There I was, trapped in a tiny tank of water barely any bigger than my own body. Pounding on the glass walls, I let out a scream, inaudible to the group of people who'd gathered to gawk at me while one excitedly snapped pictures.
This was my experience while shooting my PETA UK ad, a powerful piece in which I'm "imprisoned" in a small glass tank to demand freedom for animals held captive in marine parks the world over. Within an hour, I was liberated, free once again to see my family and friends, travel, rest, and live my life on my own terms.
Sadly, the same is not true for cetaceans who find themselves prisoners of profit at marine parks like Sea World on the Gold Coast, where they have nothing to do but swim in endless circles, interrupted only by being forced to perform mindless tricks to entertain raucous onlookers. It's heartbreaking, no doubt, but I have faith that we can be the key that sets them free.
With the frustration, loneliness, and boredom of our own lockdown still fresh in our minds, now is the perfect time to show empathy for the dolphins, including orcas, and other animals trapped in abusement parks - simply by never buying a ticket.
Ever since the documentary Blackfish hit screens in 2013, the public has felt increasingly uneasy about paying for the imprisonment of intelligent, sentient animals. In the past decade, support for using animals in entertainment has plummeted, and a slew of new guidelines offer hope.

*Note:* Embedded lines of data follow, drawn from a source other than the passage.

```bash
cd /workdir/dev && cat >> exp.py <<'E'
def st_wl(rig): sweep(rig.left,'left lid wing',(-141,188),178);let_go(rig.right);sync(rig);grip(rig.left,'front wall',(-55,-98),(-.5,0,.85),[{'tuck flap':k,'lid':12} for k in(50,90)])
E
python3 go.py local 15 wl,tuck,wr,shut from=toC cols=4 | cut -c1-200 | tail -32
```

In late 2020, France committed to phasing out this cruelty with a ban on the import and captive breeding of dolphins, including orcas. At a news conference, French Minister of Ecological Transition Barbara Pompili noted that "[o]ur attitude to wild animals has changed" as she heralded a "new era in our relationship with these animals".
There's also been cause to celebrate on Aussie soil, after the recent, welcome news that captive dolphins will no longer be commercially bred in or imported into New South Wales following a lengthy state-wide inquiry into animal welfare.
While announcing this long overdue decision, those behind the bill said that a dolphin born in a dolphinarium today could live for 50 years, meaning they could still be swimming in the same soul-crushing circles come the year 2071. That's a horrifying thought, especially when you consider that a pod of wild dolphins can travel up to 100 kilometres daily, covering vast expanses of sea while communicating via echolocation - which is impossible in a concrete tank.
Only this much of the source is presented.